3. Adjustment to value of imported goods
- If, after the goods have been imported, the supplier grants a discount, such discount will not affect the value of the goods used to compute VAT due at import, unless the customs value of these goods is itself subject to adjustment.
- If any amendment to the value of imported goods results in an additional payment of customs duty and VAT, this adjustment would be processed by way of a payment order issued by Bahrain Customs Affairs, with the additional amounts to be collected from the importer.
- If the amendment results in an excess payment of customs duty and VAT, Bahrain Customs Affairs will adjust the customs duty and VAT payable. However, Bahrain Customs Affairs will not refund the overpaid import VAT when the importer is a taxable person. Instead, the importer taxable person may recover the amount of overpaid import VAT as input tax in its tax return.
4. Recovery of import VAT
- Import VAT can be recovered as “input tax” in the taxable person’s tax return for the tax period during which all the conditions for input tax recovery are met.
- A taxable person who is registered for VAT in Bahrain and imports goods for the purpose of his economic activity, is expected to use his own Commercial Registration (CR) number and its own VAT Account Number when importing the goods. The use of an erroneous VAT number will preclude the taxable person from claiming import VAT back from the NBR.
- Where the taxable person uses a clearing agent to assist with the customs clearance process, the agent should prepare and submit the customs documentation using the CR number and the VAT Account Number of its client.
5. Deferral of import VAT
- The Guide is silent regarding the time frame for implementation of the import VAT deferral mechanism envisaged under the Bahrain VAT Law and states that “Further detail will be provided in due course”.
- The NBR would have full discretion as to whether to permit a taxable person to defer the payment of VAT on the import of goods.

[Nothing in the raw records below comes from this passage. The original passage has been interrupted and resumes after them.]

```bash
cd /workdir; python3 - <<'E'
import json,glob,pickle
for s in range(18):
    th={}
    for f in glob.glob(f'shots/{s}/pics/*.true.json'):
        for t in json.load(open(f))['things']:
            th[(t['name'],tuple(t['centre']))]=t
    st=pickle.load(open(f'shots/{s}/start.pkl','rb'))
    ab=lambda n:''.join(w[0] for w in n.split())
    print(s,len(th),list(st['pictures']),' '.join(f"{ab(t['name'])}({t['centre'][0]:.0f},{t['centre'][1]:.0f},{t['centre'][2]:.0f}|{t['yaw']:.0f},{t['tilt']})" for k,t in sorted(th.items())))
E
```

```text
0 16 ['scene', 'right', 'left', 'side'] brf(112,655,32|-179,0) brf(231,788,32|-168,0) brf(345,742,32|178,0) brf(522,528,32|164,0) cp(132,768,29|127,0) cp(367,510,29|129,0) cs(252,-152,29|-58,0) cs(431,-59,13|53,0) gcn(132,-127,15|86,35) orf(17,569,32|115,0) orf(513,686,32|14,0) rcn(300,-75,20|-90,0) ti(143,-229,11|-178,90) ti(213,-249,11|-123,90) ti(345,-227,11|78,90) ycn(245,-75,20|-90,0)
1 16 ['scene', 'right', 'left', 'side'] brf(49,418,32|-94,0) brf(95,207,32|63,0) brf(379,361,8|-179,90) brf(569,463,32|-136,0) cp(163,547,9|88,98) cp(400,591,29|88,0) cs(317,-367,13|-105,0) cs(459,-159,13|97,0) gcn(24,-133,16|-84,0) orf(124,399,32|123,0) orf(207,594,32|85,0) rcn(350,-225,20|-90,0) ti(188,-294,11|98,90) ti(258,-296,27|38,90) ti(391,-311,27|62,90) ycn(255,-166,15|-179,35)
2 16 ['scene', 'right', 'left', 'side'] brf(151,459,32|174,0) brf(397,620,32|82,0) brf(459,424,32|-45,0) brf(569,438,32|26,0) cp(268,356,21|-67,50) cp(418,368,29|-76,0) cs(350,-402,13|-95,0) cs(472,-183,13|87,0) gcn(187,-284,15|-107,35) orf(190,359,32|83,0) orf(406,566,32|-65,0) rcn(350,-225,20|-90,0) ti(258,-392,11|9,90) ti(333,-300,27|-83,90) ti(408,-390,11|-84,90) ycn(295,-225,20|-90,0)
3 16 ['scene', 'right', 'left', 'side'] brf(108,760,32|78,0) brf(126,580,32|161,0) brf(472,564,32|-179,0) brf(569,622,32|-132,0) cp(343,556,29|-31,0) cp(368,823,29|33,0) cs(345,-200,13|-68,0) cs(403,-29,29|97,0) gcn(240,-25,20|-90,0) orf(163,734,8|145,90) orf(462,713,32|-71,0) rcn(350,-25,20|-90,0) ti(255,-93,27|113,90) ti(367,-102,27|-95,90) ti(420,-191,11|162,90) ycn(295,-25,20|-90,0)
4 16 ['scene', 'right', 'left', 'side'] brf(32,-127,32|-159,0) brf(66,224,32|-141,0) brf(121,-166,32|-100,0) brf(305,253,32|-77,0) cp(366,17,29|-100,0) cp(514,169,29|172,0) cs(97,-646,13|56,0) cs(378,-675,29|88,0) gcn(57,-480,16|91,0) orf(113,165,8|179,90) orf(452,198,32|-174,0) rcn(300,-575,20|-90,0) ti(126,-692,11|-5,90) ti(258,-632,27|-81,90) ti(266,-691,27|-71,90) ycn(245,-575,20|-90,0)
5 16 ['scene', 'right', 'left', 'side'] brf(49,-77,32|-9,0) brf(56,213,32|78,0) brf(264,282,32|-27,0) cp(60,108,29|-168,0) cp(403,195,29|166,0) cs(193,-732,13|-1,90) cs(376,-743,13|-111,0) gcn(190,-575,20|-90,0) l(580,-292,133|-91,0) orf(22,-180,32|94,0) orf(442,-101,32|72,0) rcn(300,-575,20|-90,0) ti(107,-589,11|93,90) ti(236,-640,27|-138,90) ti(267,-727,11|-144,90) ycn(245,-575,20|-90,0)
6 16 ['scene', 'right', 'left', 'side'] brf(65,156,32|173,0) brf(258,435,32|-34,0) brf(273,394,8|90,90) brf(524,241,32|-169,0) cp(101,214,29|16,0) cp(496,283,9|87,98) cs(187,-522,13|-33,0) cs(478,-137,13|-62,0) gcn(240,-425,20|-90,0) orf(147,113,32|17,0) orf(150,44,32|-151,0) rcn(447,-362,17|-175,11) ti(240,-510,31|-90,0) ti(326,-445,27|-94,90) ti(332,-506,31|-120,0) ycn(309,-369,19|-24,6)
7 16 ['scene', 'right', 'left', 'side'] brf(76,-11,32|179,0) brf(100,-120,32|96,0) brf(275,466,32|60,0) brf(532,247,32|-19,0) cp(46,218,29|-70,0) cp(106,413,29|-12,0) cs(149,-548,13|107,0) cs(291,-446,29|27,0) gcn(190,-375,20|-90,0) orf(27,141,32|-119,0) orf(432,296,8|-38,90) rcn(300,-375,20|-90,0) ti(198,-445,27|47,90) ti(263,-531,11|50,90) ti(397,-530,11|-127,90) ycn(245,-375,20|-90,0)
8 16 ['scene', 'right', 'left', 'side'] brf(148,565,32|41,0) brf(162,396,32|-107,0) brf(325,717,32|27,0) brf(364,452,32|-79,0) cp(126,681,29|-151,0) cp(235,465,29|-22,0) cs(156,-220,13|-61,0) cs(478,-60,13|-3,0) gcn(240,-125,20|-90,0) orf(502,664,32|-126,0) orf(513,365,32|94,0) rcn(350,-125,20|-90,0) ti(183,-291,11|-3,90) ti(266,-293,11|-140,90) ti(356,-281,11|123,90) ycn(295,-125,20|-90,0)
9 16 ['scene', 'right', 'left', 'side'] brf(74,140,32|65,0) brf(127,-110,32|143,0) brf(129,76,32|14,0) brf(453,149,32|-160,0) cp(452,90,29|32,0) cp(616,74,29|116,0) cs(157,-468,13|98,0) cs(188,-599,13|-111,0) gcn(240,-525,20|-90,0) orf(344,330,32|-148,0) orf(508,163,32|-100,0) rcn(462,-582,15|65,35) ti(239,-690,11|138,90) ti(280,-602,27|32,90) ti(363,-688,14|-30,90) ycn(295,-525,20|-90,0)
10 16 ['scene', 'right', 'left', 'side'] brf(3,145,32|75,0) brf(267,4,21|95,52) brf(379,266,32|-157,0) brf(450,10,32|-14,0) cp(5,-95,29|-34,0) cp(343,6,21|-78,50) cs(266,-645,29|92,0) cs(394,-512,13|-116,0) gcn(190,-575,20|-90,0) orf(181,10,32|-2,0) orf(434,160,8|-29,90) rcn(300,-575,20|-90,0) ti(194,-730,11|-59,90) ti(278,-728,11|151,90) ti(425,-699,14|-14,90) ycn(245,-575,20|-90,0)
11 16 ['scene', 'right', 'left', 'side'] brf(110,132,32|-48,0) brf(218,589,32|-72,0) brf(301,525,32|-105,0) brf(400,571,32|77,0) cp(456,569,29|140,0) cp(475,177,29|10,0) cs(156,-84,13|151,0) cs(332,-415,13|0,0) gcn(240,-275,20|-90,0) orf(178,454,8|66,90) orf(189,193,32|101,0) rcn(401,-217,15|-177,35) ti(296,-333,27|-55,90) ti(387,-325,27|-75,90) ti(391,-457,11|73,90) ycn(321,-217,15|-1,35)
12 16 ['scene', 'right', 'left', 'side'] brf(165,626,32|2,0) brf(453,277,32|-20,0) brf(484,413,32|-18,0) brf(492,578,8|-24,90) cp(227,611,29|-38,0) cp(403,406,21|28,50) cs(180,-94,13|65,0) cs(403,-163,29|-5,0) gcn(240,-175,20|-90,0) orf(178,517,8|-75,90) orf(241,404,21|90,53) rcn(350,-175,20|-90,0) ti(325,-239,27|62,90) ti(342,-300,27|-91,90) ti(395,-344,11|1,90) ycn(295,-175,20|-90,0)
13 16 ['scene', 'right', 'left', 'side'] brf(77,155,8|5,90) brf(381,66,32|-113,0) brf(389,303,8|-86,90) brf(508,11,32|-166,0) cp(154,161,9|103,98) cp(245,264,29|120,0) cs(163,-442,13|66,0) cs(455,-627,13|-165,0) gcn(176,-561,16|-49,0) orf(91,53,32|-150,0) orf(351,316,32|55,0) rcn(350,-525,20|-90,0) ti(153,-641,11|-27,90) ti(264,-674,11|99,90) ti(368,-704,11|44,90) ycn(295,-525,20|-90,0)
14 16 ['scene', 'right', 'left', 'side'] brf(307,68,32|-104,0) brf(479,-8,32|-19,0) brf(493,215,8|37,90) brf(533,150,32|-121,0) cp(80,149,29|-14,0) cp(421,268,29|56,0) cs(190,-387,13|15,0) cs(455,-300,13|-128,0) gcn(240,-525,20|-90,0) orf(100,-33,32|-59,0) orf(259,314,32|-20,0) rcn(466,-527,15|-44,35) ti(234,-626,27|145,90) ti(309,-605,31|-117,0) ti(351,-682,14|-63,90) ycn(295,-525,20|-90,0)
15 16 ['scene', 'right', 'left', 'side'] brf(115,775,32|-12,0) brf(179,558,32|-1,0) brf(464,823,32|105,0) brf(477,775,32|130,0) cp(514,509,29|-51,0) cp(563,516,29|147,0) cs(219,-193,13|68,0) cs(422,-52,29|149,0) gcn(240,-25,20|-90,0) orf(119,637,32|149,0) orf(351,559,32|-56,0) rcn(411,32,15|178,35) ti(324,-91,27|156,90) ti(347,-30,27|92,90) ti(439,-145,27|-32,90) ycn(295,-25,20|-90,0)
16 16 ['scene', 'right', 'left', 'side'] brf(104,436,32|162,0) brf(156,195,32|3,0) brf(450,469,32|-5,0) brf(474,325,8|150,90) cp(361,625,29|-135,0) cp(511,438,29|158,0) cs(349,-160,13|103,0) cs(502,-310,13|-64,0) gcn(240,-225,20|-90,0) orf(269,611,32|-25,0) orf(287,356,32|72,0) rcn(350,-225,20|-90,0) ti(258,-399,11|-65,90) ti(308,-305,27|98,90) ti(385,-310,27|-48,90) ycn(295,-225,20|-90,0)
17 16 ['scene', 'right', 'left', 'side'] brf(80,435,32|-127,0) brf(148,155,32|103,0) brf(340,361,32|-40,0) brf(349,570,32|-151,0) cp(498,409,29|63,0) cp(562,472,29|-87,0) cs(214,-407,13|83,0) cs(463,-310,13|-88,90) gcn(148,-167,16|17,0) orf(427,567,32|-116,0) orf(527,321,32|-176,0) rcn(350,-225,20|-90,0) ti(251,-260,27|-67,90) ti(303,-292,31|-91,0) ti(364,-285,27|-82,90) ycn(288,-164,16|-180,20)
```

- Where the importer has received the authorization to defer the payment of import VAT, his VAT Account Number will be flagged to Bahrain Customs Affairs as authorized for VAT payment deferral.
- Where the payment of import tax has been deferred to the taxable person’s tax return, the taxable person will be able to also report this VAT as a recoverable input tax within the same tax return (provided all the conditions for recovery are met at that time, including the customs documentation supporting the deferral of payment).
6. Export of goods
- It is the supplier’s responsibility to check that all of the conditions to apply VAT at the zero-rate are met and to retain the necessary supporting evidence. The supplier is expected to treat a supply of goods as a local supply of goods if the evidence is not satisfactory/ sufficient.
- Goods sold in shops located in the departure areas of an airport or port in Bahrain are subject to VAT at the zero-rate, subject to fulfilment of certain conditions. The sale of food and beverages meant to be consumed immediately as well as the supplies of services performed in departure areas would be subject to VAT at the standard rate.
- Supply of goods with shipping starting from a place outside Bahrain to a place outside Bahrain does not fall within the scope of the Bahrain VAT Law and would be disregarded from a Bahrain VAT perspective.
7. Reverse charge mechanism
- The customer liable to account for VAT under the reverse-charge mechanism is required to record the VAT amount due, in Bahraini Dinars, on the invoice issued to him by the supplier and the VAT amount can be written in pen.
- In cases where a non-resident supplier is registered for VAT in Bahrain and supplies goods or services in Bahrain to both taxable persons and non-taxable persons, the non-resident supplier must issue valid tax invoices for his supplies. When issued to customer taxable persons, the supplier must not charge VAT but may quote “supply subject to reverse-charge mechanism” on his tax invoices.